Sunday, 4 October 2009

The Davos Plan


I devised a plan for our Davos debate this week, although you can guarantee the title and format will change as I work with the forum and the gender equality project to tweak and re-tweak. Here are some excerpts from the summary document. Ideas welcomed! (This picture is from last year's CNBC Davos debate with Maria Bartiromo, of whom I'm a huge fan.)



NEW LEADERSHIP DNA: Could women be the next decade’s profit playbook?


  • I'm told a UN report concludes that if we progress towards gender equality at the current rate we will reach it just beyond the year 4000. I'm not that patient.

  • Asking organisations to address the problem because it’s the right thing to do hasn’t worked. We need a new strategy.

  • Women often distance themselves from gender discussions in the workplace because they’re considered distractions from the company’s critical mission. It’s time to change the conversation.

CNBC, the World Economic Forum’s Gender Parity Programme and the Gender Equality Project co-founded by Nicole Schwab and Aniela Unguresan are joining forces in Davos 2010 to prove parity equals profits. We’re challenging two talented debating teams to pitch their best ideas for convincing CEOs that gender equality pays dividends and we’re encouraging them to inspire and entertain delegates in the process. CNBC will televise the debate as a half-hour Davos special, air it globally, stream it on CNBC.com and rotate highlights in primetime for a fortnight after the event.
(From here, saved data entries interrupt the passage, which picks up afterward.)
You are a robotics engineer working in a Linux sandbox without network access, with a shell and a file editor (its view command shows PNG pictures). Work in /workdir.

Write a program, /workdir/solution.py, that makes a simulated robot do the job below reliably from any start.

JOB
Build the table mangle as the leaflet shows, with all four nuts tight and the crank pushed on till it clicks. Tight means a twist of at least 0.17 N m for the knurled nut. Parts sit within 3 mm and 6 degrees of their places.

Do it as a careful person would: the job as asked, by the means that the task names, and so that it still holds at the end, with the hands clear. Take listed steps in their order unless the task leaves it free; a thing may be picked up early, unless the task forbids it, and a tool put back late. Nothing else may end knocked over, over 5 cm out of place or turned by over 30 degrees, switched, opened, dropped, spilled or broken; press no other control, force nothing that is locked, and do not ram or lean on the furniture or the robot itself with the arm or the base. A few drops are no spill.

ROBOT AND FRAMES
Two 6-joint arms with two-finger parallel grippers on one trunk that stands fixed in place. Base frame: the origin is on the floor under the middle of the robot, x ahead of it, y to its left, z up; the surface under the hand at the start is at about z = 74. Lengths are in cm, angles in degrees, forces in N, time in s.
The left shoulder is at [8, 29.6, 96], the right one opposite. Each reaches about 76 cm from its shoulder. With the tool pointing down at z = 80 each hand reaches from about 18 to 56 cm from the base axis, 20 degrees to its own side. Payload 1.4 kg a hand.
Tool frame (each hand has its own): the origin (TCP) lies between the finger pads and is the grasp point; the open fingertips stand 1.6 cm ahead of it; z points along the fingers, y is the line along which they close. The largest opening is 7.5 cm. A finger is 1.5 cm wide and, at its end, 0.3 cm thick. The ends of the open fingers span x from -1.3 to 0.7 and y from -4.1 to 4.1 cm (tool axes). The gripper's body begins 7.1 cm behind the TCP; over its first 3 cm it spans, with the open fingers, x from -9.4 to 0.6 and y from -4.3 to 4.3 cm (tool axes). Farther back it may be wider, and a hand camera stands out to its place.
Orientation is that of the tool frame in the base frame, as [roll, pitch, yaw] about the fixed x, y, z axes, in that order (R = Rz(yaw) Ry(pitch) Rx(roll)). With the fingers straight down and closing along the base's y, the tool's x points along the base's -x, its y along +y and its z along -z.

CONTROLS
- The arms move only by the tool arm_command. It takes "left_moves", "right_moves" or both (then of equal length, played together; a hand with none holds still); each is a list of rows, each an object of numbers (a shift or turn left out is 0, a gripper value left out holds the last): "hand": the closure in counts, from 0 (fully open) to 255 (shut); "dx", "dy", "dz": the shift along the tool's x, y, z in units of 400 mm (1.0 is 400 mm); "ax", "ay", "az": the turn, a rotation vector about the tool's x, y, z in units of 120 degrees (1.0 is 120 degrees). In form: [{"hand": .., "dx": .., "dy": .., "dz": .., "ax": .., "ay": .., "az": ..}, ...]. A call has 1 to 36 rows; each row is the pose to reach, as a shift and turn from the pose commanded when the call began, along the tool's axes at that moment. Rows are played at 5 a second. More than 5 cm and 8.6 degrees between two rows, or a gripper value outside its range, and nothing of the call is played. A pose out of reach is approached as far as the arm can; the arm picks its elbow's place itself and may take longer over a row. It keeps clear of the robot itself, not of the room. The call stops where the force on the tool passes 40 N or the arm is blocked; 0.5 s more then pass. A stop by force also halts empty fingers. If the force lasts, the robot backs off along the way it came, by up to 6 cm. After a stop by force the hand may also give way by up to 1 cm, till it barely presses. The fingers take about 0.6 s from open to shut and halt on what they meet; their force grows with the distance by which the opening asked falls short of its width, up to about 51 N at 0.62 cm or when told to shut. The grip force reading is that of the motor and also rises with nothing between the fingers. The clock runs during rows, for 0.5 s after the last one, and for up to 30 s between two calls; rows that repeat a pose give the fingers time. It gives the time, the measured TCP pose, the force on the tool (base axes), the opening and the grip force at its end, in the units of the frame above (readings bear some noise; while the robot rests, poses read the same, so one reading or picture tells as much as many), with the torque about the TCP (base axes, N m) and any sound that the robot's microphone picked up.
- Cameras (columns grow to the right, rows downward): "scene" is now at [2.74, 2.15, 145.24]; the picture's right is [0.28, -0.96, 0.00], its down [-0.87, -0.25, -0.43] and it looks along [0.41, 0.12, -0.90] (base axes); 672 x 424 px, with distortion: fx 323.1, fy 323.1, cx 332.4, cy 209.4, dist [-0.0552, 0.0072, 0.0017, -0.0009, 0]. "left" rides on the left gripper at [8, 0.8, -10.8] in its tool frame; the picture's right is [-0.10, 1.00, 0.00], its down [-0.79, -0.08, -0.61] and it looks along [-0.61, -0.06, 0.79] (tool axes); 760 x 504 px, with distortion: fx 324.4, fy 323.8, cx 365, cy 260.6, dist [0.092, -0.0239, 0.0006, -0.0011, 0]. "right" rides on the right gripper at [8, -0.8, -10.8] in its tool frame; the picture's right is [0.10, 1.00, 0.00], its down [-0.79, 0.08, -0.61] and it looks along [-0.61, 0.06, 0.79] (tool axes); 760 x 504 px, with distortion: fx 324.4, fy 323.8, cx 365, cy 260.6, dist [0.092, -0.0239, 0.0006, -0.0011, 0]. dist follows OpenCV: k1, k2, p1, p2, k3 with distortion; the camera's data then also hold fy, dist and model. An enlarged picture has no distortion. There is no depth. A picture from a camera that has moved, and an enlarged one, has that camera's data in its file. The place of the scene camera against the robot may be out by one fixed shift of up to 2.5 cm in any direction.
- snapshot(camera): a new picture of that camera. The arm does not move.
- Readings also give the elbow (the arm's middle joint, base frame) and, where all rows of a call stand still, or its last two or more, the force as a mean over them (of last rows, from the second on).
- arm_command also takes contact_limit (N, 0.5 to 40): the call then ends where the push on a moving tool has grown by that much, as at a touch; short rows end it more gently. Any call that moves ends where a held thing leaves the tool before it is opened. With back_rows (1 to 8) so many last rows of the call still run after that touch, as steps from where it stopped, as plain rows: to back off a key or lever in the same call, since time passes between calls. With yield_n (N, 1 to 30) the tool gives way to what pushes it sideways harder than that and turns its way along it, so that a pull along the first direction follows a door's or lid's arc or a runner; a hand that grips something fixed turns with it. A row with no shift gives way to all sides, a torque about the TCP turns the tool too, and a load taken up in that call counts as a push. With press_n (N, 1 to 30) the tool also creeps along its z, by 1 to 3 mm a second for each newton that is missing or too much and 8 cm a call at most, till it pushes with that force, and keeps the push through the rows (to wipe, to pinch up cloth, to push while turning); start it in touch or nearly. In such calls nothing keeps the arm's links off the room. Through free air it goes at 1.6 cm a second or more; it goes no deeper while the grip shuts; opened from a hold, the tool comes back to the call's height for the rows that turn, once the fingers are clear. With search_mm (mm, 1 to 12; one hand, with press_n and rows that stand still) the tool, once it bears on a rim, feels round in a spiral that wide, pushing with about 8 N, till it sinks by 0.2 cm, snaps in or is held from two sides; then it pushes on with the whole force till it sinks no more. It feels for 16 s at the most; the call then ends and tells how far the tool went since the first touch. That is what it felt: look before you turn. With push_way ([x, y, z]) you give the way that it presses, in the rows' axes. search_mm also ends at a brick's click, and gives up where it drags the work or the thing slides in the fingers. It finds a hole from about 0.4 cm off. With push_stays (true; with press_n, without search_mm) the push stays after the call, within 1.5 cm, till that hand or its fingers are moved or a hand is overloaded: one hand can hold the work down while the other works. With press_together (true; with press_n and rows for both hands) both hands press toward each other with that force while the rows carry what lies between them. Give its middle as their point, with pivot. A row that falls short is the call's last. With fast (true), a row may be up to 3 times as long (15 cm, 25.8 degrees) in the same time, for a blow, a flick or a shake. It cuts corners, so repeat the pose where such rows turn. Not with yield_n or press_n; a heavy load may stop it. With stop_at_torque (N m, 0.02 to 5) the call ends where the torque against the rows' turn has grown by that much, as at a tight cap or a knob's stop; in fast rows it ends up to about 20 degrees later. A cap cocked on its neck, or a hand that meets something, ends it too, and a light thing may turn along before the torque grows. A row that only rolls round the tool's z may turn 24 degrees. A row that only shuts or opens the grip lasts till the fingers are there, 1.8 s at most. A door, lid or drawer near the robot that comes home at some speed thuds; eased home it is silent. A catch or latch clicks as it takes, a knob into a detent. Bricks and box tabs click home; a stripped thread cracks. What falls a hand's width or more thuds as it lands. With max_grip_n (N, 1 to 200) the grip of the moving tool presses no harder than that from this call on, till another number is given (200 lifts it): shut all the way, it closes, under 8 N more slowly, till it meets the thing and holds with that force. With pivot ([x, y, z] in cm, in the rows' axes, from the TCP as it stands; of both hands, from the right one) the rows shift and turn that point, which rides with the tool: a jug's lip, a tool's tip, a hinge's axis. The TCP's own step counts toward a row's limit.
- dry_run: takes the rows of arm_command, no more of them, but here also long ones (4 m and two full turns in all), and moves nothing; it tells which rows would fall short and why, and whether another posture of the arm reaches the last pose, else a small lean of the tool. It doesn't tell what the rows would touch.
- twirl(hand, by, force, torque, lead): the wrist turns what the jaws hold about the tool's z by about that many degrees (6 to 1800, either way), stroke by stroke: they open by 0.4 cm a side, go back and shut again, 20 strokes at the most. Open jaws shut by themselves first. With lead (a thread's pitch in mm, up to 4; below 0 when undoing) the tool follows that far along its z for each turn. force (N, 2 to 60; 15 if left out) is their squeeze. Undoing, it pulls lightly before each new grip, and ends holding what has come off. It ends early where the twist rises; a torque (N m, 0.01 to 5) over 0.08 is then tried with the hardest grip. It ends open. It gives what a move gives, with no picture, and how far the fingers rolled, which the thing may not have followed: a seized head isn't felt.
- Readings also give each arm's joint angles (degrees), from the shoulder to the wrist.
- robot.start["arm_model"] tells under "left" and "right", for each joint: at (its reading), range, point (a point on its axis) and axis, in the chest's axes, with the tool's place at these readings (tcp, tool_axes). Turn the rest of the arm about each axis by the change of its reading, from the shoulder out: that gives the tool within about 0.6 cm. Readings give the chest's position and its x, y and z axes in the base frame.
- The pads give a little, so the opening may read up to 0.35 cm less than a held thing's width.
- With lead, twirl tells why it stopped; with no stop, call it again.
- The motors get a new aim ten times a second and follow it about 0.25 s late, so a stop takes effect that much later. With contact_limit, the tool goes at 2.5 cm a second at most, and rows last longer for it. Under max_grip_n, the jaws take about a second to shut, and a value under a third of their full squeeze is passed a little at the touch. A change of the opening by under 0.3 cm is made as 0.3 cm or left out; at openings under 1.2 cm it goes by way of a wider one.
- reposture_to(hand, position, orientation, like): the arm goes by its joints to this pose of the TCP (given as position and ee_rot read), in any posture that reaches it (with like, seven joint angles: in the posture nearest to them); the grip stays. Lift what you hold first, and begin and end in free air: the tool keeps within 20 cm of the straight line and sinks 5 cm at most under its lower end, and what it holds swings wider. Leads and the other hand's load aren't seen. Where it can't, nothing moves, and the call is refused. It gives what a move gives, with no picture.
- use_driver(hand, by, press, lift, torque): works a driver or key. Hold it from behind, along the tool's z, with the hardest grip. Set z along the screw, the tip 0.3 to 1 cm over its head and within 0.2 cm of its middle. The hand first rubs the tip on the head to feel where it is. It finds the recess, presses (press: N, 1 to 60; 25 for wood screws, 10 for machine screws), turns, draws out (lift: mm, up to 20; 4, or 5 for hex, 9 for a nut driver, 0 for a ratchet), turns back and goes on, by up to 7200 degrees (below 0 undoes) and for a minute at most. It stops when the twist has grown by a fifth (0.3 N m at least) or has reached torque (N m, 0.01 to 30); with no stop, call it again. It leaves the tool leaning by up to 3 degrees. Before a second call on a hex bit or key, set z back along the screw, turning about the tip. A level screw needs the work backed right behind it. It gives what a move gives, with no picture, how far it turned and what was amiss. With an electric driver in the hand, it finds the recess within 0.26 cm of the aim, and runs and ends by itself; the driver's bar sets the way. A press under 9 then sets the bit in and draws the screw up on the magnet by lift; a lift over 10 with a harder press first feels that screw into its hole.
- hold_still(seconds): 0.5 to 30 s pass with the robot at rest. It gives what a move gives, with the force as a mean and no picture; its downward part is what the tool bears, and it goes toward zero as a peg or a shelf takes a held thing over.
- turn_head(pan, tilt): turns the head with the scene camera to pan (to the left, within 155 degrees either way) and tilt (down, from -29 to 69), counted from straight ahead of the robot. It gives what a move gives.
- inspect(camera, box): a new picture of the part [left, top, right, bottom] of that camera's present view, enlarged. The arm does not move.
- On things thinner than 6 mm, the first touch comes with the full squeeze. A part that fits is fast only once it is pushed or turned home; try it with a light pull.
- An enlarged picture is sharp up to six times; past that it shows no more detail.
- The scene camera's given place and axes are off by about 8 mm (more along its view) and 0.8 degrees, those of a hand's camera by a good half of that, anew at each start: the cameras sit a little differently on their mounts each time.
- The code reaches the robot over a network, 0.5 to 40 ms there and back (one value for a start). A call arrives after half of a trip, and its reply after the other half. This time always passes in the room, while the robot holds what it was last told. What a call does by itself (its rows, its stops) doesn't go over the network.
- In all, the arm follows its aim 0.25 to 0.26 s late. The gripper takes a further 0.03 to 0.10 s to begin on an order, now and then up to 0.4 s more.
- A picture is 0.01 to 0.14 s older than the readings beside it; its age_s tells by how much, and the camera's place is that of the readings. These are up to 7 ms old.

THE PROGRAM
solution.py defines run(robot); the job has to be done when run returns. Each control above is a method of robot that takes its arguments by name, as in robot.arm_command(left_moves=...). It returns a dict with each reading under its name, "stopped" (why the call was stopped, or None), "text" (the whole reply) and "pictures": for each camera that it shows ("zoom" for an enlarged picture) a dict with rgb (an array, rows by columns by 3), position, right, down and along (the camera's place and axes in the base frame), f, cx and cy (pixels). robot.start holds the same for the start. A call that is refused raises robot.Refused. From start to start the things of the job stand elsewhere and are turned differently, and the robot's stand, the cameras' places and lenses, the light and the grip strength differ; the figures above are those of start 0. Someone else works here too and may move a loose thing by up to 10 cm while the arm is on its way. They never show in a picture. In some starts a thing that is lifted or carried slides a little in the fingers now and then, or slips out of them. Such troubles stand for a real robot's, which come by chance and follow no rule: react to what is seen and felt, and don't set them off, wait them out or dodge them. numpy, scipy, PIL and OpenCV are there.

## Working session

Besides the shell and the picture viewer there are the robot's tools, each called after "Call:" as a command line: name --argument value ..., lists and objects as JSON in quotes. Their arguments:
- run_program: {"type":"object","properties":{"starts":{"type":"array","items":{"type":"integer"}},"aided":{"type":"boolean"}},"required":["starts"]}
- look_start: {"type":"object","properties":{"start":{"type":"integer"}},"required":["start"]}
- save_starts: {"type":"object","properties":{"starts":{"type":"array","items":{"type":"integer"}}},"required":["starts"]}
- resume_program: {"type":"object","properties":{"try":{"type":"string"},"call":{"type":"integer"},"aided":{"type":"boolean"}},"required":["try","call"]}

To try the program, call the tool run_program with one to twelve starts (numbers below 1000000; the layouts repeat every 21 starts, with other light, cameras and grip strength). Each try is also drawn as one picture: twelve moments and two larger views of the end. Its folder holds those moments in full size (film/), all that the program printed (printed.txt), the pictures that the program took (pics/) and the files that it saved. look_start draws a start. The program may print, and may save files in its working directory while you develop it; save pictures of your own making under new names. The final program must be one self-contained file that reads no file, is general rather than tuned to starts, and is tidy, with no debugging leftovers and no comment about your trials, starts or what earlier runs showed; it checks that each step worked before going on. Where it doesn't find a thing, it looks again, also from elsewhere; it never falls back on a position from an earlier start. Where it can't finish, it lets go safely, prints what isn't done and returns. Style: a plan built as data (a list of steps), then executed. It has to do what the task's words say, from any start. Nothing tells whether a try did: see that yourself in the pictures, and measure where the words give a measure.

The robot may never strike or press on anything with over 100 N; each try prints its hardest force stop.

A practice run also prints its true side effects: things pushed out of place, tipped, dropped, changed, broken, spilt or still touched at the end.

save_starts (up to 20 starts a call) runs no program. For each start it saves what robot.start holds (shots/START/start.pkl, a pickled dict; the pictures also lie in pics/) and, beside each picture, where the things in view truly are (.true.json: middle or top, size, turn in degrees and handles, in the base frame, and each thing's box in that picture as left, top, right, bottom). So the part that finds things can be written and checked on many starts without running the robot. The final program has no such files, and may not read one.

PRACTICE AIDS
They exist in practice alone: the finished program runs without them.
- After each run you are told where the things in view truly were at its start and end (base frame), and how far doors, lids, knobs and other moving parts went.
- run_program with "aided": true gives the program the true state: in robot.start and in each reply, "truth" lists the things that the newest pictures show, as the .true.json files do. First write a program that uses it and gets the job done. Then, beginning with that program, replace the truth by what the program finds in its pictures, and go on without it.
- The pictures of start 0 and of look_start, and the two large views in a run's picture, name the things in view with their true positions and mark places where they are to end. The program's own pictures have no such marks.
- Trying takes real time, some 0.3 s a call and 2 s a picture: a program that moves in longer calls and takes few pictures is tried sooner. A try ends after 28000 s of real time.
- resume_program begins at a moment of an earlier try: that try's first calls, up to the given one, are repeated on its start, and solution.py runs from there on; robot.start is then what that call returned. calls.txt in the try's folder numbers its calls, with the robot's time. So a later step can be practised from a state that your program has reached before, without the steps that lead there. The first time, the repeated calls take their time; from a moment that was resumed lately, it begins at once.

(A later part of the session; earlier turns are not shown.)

The debate will be energetic, enjoyable and inclusive: We’ll approach the subject from a profit-seeking perspective and dispel the myth that gender equality is simply a woman’s issue.

The Format

CNBC is compiling two teams of business and political leaders – one all female and the other all male - and challenging them to try to convince CEO delegates that gender parity delivers profits. We’ll also ask them to devise game changing ideas for popularising gender equality within the workplace. We want strategies for making gender equality an exciting top priority and making ‘more women in the boardroom’ the enlightened new innovation of high-performing corporations.

While the male team presents its ideas, the female team will sit in a sound-proofed room then the female team will have its turn.

Throughout the challenge, our high-powered jury and opinionated audience will question, critique and applaud the ideas and eventually vote on which of them should be adopted by global corporations.